Aliado ao programa de formação de territórios e desenvolvimento rural, o Chile, assim como o Brasil e o México, possui atuação também no âmbito social através do Programa Chile Solidário.

Criado em 2002, o programa tem como objetivo o combate a pobreza por meio de três etapas envolvendo as famílias beneficiadas.

Na primeira fase, chamado de Programa Ponte (apoio psicossocial) e Aporte Solidário há um processo de acompanhamento da família com o objetivo de construir um “espírito” de superação na unidade familiar. Paralelamente a esse programa, as famílias selecionadas recebem subsídios monetários, e por meio do acesso preferente aos programas sociais; estas têm acesso preferencial aos programas sociais, públicos e privados. Por fim, é feito um balanço comparativo das diversas experiências, analisando os diferenciais e aspectos positivos a serem considerados na formulação de programas sociais.
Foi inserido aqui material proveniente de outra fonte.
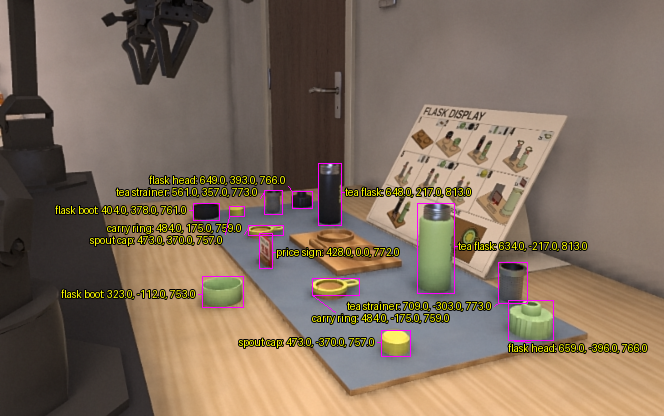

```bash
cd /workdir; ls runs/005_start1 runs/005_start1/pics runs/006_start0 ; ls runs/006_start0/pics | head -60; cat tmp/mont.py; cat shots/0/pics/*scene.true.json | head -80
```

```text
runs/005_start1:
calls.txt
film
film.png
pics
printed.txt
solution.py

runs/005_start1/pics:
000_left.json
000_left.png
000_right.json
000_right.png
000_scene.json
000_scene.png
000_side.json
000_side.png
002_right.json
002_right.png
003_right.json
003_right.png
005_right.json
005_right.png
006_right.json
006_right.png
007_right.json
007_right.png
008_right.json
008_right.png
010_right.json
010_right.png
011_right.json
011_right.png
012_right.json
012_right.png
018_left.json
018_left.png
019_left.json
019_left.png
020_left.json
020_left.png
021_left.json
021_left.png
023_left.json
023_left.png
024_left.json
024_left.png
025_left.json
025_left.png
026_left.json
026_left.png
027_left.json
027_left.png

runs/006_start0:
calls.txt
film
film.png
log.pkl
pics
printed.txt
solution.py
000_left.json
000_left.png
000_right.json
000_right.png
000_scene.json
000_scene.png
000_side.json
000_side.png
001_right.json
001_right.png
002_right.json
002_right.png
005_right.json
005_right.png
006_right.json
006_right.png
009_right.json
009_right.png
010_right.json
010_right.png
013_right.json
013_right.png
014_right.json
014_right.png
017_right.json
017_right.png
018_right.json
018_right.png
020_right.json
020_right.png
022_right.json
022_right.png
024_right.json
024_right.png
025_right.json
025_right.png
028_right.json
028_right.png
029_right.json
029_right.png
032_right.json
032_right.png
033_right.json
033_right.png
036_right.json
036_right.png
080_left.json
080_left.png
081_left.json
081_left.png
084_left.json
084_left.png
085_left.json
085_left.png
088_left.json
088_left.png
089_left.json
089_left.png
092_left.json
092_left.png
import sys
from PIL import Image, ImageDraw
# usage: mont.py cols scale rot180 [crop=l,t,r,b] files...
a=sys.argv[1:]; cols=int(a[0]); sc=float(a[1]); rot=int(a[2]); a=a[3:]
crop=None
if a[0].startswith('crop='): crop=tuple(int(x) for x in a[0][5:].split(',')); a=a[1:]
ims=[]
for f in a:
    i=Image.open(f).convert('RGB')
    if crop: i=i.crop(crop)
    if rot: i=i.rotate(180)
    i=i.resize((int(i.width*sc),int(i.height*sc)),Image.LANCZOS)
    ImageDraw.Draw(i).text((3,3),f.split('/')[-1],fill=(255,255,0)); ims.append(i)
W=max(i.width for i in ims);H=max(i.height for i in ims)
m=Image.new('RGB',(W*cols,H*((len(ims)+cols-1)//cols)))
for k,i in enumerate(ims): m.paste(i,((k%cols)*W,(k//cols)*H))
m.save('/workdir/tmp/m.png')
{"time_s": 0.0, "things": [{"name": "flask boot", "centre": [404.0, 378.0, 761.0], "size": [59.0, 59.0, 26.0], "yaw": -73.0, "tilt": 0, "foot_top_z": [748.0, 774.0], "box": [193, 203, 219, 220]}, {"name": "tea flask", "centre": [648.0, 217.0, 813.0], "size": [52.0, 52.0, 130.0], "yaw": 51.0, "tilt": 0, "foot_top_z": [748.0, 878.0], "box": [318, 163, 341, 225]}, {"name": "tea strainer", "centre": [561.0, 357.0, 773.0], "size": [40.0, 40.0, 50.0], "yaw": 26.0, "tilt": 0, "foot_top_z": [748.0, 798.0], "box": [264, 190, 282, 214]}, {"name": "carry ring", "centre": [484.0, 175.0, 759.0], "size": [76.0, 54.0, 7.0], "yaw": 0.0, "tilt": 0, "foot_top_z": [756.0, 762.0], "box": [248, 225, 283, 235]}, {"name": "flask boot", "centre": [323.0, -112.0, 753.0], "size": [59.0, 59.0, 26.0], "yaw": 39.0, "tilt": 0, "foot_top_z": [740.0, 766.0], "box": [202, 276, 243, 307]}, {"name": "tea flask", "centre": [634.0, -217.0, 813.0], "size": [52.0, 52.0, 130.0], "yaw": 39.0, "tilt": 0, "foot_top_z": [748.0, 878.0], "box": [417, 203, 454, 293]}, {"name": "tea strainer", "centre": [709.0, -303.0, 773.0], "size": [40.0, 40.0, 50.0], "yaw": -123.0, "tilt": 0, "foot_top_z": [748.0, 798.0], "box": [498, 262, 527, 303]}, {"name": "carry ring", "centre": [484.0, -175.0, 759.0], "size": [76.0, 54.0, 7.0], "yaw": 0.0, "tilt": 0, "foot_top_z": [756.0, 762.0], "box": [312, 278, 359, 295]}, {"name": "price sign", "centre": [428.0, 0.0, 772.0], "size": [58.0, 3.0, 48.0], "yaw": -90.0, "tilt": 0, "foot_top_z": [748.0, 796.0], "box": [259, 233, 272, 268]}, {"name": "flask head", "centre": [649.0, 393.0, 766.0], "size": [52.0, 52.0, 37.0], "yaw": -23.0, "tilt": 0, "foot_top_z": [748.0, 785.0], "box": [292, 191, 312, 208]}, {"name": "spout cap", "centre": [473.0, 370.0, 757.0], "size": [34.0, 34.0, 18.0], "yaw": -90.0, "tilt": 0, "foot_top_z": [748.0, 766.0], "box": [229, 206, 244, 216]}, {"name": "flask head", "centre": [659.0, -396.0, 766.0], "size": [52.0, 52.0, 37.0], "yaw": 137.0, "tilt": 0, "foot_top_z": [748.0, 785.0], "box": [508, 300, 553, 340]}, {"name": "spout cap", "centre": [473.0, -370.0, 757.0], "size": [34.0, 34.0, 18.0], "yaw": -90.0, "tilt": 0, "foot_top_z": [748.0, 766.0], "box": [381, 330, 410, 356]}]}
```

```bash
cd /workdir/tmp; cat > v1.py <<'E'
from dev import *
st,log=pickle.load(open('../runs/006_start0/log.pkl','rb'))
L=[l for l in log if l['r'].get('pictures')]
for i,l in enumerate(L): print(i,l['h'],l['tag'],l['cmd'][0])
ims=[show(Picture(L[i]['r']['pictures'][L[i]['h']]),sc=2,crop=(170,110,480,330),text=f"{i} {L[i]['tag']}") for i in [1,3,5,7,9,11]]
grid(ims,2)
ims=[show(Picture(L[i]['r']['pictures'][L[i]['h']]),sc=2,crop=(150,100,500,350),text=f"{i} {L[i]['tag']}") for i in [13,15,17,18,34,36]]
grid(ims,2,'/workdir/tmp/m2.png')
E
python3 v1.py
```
A quantidade de informações e o núcleo teórico utilizados em “Territórios Deprimidos: desafios para as políticas de desenvolvimento rural” fazem dessa obra importante marco na forma de pensar políticas públicas de caráter estruturalistas de combate efetivo às, historicamente marcantes, desigualdades sociais do Brasil em específico e da América Latina em geral. Em um contexto de esvaziamento da atuação do Estado e de foco conjunturalista das políticas públicas, o livro lança luz sobre questões fundamentais, chamando a atenção para a mobilização da sociedade civil e para a indispensável e providencial atuação do Estado, sobretudo, naqueles territórios onde o grau de organização social é incipiente.

Régis Borges de Oliveira – Bacharel em Ciências Econômicas pela Universidade Federal de Uberlândia, atualmente é aluno do programa de Mestrado em Desenvolvimento Econômico, Espaço e Meio Ambiente da Universidade Estadual de Campinas, bolsista do CNPq.